R. – Yo tengo la suerte de haber estado en todos los movimientos desde el inicio, más o menos, de una manera u otra. Y mi propia evolución puede ser interpretada como parte de la evolución del propio movimiento ciudadano. Gesto por la paz tiene su origen en los escolapios. Y eso tuvo mucho mérito. Llegó a miles de ciudadanos y ha tenido un papel importante a la hora de denunciar las vulneraciones de derechos humanos que cometía el terrorismo. Pero a algunos nos pareció insuficiente lo que estábamos haciendo. Teníamos que dar un paso más. Y el primer momento en el que sentimos esto fue con el asesinato de Gregorio Ordóñez en el 95, en el que matan a un ciudadano, a un ser humano y a un político. Esto ya es una afrenta política. Somos los primeros que vamos a la sede de Batasuna con carteles de Basta ya. Yo estaba al lado de una amiga mía, Amparo, que iba temblando. Y nos recibieron gritándonos «gora ETA». Ese es el inicio de Basta ya. Tenemos que ir contra aquellos que están sirviéndose de la política mientras matan al adversario político. Nosotros debemos sacarles los colores porque estamos desprotegidos. El nacionalismo gobernante ha estado siempre en contra de todas las medidas antiterroristas. No estuvo en el Pacto Antiterrorista, no estuvo en la ley de ilegalización de partidos.
P. – ¿Durante cuanto tiempo has llevado escolta?

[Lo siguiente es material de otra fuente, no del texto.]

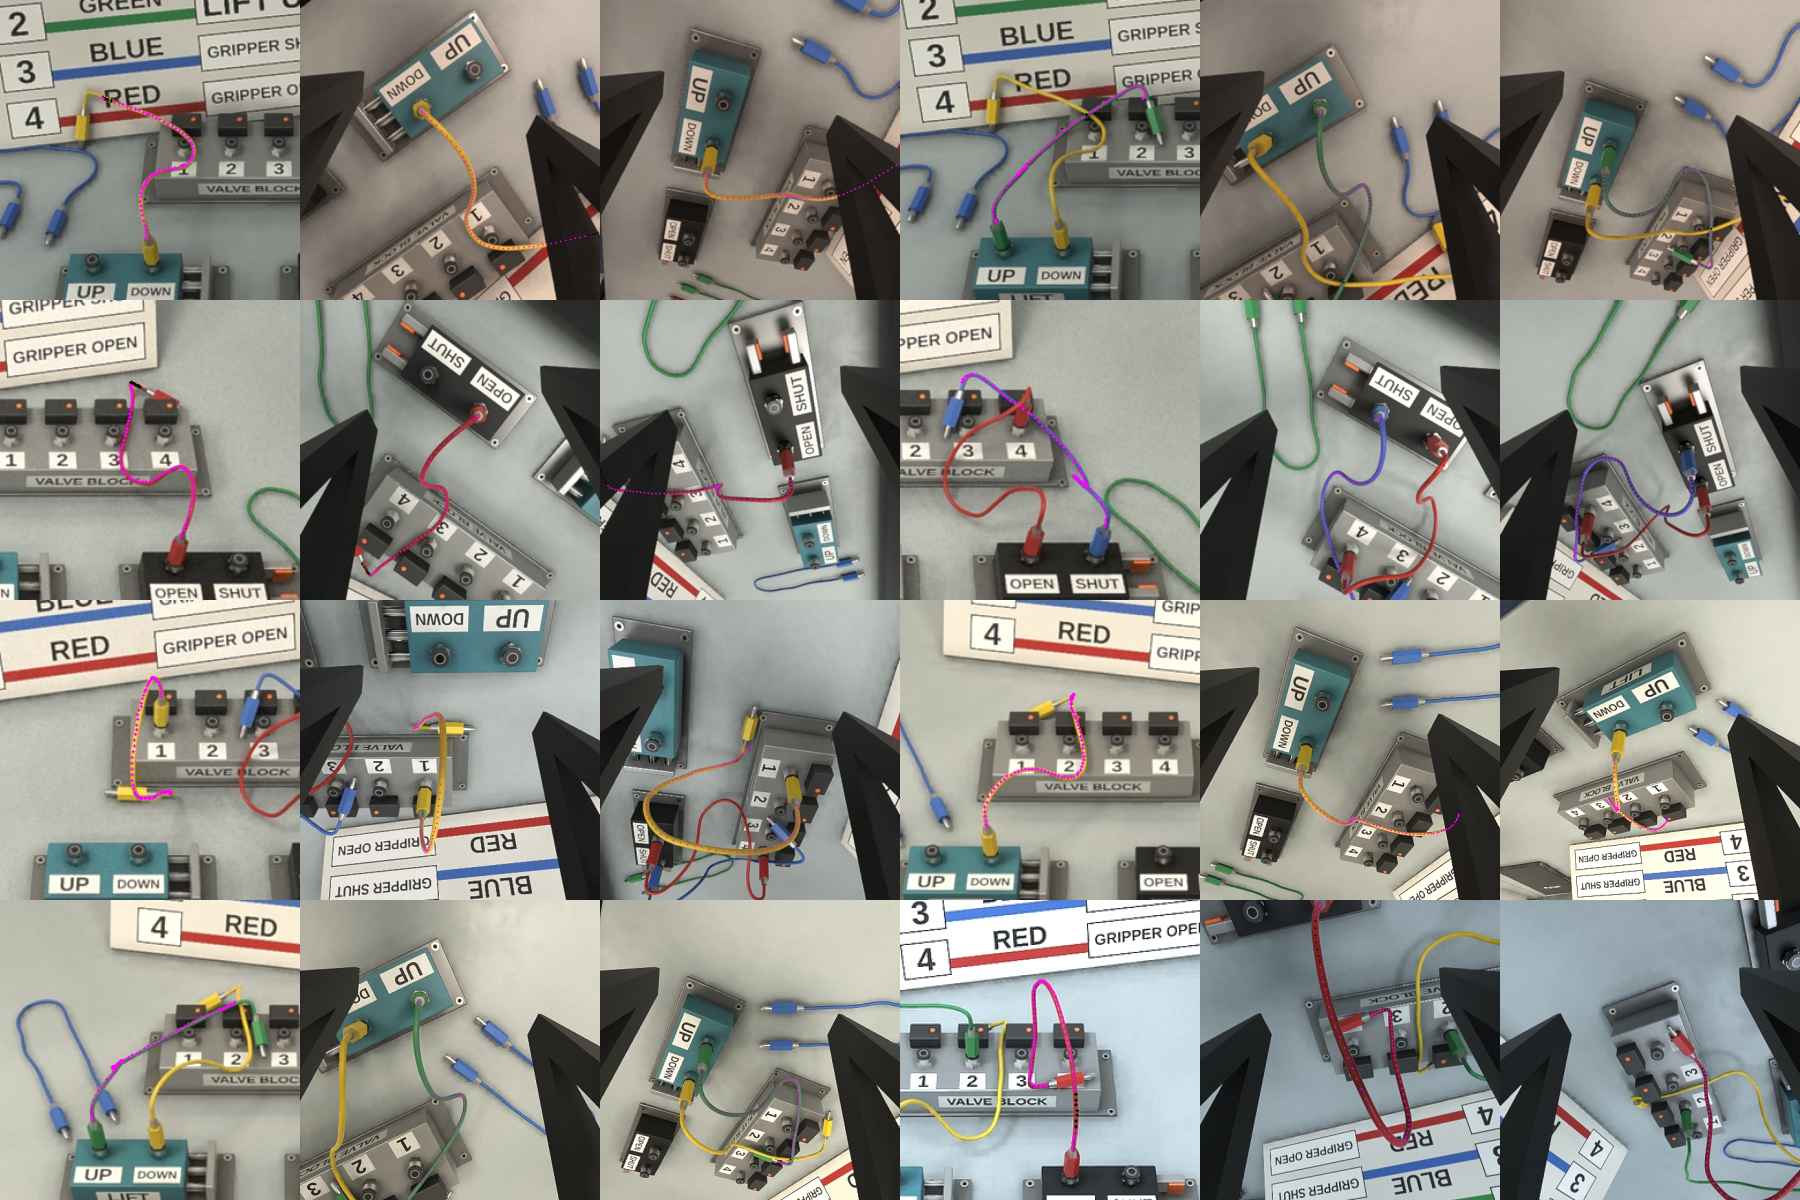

R. – Durante diez años. Después del asesinato de Miguel Ángel Blanco, estando ya como portavoz en Basta ya, me llaman y me recomiendan que lleve escolta. Pero claro, en mi caso llovía sobre mojado porque habían matado a mi padre junto a su escolta Antonio. Lo que más recuerdo es a mi madre, que se veía en la misma tesitura después de 18 años, con su hija llevando escolta. Me recomendaron poner un poco de distancia y me vine a Madrid.
P. – Terminamos con la pregunta habitual, ¿a quién te gustaría que invitáramos a Vidas Cruzadas?
R. – Me gustaría proponer a Ana Iribar. Amiga y compañera de instituto en San Sebastián. Es una víctima referente y además puede contaros muchas cosas sobre Gregorio Ordóñez.